What happens here is that the HashMap itself has no hashing algorithm, instead, we insert Symbol with the hash of its corresponding string so that a subsequent de-duplication lookup would use the Raw Entry API in std to retrieve the Symbol using the hash of it given string. Almost like a HashSet where we get to control the hash of all entries, this experimental API however is nightly-only not available on HashSet, though it is available in the hashbrown crate.

I found that this commonly used, for example in string-interner, strena, and lasso.

One Giant Buffer

In this setup, everything is stored in one String. So since our buffer can, and will, move several times, we can't use references like in the buckets approach. Moreover, since we have to use Spans in this case, we add an extra level of indirection when resolving symbols, since we now make the extra step of looking up the end of each string. Resolving now is two memory accesses instead of one. And without some unsafe, we would have to check that our span is valid UTF-8.

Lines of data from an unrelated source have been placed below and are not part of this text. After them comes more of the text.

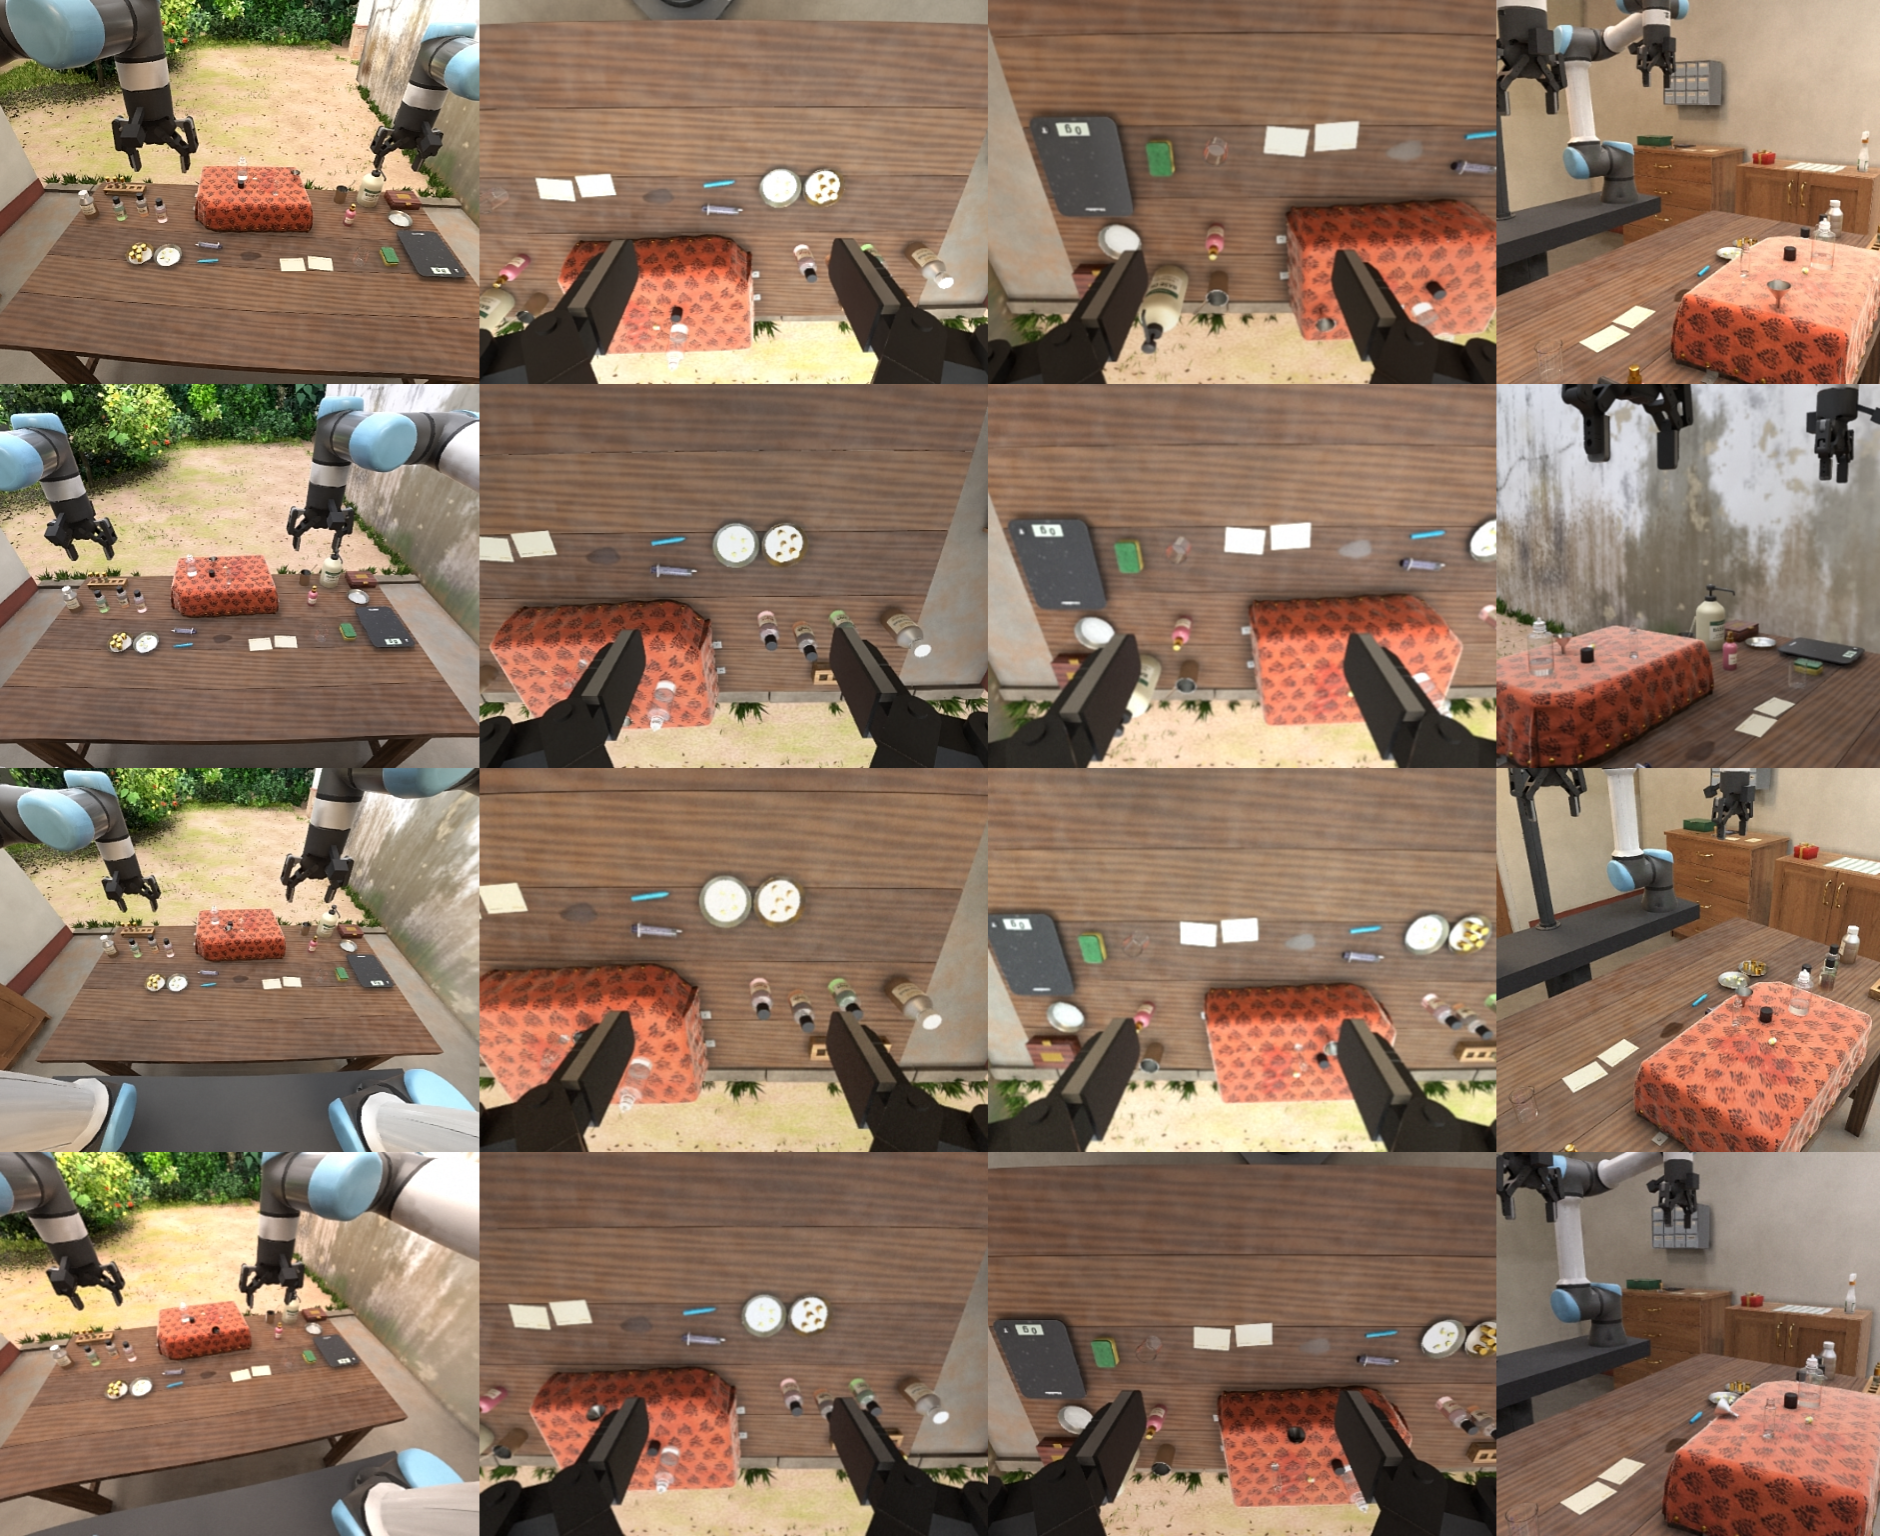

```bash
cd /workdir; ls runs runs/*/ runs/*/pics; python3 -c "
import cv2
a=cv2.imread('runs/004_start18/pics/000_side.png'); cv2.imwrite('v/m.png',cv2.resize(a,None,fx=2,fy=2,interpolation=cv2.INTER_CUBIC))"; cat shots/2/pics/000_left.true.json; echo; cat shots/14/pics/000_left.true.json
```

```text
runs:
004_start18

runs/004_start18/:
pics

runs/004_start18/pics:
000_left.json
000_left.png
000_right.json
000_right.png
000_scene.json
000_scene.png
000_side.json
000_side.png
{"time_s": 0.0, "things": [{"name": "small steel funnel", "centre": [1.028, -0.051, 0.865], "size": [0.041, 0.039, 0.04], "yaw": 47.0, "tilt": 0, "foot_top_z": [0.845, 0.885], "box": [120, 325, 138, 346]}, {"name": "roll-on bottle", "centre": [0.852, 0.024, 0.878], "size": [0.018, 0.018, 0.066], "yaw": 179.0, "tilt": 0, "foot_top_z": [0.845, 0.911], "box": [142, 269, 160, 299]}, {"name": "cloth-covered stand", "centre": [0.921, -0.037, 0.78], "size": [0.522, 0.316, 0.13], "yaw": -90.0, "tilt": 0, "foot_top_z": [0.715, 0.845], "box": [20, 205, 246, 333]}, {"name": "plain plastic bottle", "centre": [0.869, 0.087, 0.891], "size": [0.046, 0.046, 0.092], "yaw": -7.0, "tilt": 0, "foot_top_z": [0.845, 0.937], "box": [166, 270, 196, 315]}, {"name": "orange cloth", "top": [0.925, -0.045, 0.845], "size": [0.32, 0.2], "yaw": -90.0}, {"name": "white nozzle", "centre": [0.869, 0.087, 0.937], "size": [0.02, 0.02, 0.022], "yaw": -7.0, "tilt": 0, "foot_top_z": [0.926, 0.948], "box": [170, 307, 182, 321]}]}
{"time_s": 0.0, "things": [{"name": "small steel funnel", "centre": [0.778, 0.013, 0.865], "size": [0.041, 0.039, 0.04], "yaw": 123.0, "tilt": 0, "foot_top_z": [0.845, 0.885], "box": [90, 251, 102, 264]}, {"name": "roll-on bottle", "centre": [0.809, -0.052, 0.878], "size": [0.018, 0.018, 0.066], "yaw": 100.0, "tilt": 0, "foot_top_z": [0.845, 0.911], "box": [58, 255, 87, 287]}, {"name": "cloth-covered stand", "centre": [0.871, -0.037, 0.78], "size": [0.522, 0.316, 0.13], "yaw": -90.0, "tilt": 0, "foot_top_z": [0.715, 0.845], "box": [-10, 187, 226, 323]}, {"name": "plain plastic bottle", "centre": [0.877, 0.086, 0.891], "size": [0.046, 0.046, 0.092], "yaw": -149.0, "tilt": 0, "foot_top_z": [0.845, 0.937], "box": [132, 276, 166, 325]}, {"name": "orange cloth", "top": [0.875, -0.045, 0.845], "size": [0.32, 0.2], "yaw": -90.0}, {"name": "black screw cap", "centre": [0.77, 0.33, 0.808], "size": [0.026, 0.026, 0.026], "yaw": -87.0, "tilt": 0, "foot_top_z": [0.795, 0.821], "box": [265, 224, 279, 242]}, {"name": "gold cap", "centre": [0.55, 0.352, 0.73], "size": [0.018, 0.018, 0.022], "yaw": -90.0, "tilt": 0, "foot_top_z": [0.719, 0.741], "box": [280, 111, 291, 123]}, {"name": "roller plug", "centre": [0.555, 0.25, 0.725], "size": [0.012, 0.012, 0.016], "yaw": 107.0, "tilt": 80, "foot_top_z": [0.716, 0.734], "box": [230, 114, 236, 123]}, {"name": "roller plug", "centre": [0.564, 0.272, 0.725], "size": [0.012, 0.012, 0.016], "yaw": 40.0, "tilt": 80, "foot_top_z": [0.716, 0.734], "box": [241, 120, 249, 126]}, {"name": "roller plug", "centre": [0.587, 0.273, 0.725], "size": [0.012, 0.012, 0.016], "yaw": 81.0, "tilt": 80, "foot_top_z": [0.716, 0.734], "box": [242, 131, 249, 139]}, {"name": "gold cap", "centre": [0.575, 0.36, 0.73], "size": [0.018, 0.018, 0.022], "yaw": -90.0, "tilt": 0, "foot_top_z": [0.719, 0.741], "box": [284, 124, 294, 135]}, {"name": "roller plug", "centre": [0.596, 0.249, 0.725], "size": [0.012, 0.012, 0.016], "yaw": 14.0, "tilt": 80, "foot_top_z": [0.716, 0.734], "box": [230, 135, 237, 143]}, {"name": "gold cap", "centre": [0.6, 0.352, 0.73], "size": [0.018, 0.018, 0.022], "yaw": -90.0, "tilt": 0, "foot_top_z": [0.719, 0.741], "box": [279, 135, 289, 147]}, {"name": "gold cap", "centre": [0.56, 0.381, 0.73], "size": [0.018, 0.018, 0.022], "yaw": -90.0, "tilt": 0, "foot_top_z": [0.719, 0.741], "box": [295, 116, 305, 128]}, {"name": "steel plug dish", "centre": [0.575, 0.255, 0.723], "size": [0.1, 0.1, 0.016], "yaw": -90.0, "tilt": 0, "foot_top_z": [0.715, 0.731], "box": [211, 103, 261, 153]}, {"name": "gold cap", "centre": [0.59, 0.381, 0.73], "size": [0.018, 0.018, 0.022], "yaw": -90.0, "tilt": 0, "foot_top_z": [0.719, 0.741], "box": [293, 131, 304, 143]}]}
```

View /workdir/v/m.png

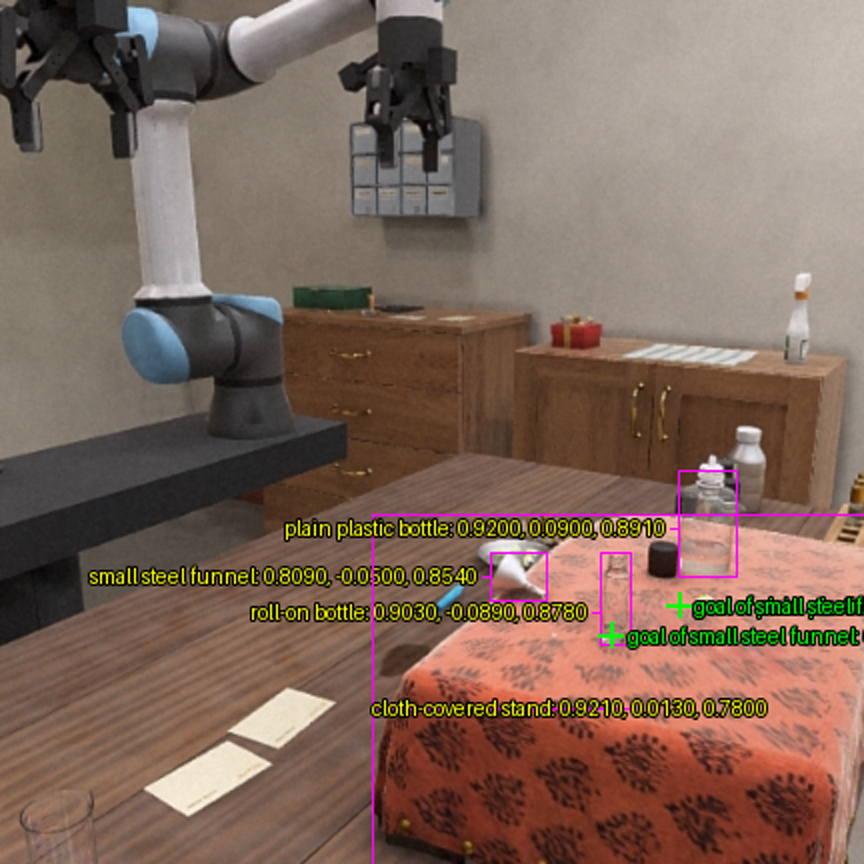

pub struct Interner<H = RandomState> {
    dedup: HashMap<Symbol, (), ()>,
    hasher: H,
    ends: Vec<usize>,
    buffer: String,
}

This can be seen in the string backend of string-interner and the strena crates.

Honorable Mentions

• ustr is a global, immutable, static (everything is leaked) string cache.
• smol-str is a string type with O(1) cloning and is stack-allocated when less than 22 bytes. It's part of rust-analyzer.

Conclusion

The solutions outlined above come with different trade-offs in terms of allocations and speed of both resolving and interning. What's left now is to carve out a special solution for Nickel based on our specific requirements.

[aspiwack]

There seem to be an option missing in this story:

When we point to a string, we point to a Rc<String>, so that we don't have to deal with the state to dereference. Since we are only intent on sharing at parse time, we can simply have a table String ↦ Rc<String>.

[fuzzypixelz]

When we point to a string, we point to a Rc<String>, so that we don't have to deal with the state to dereference. Since we are only intent on sharing at parse time, we can simply have a table String ↦ Rc<String>.

Simple and elegant.

We could probably replace Rc<String> with Rc<str>. This would remove the extra indirection when de-referencing, but also bump up the pointer size, as the size is stored inline. Not sure which is more desirable.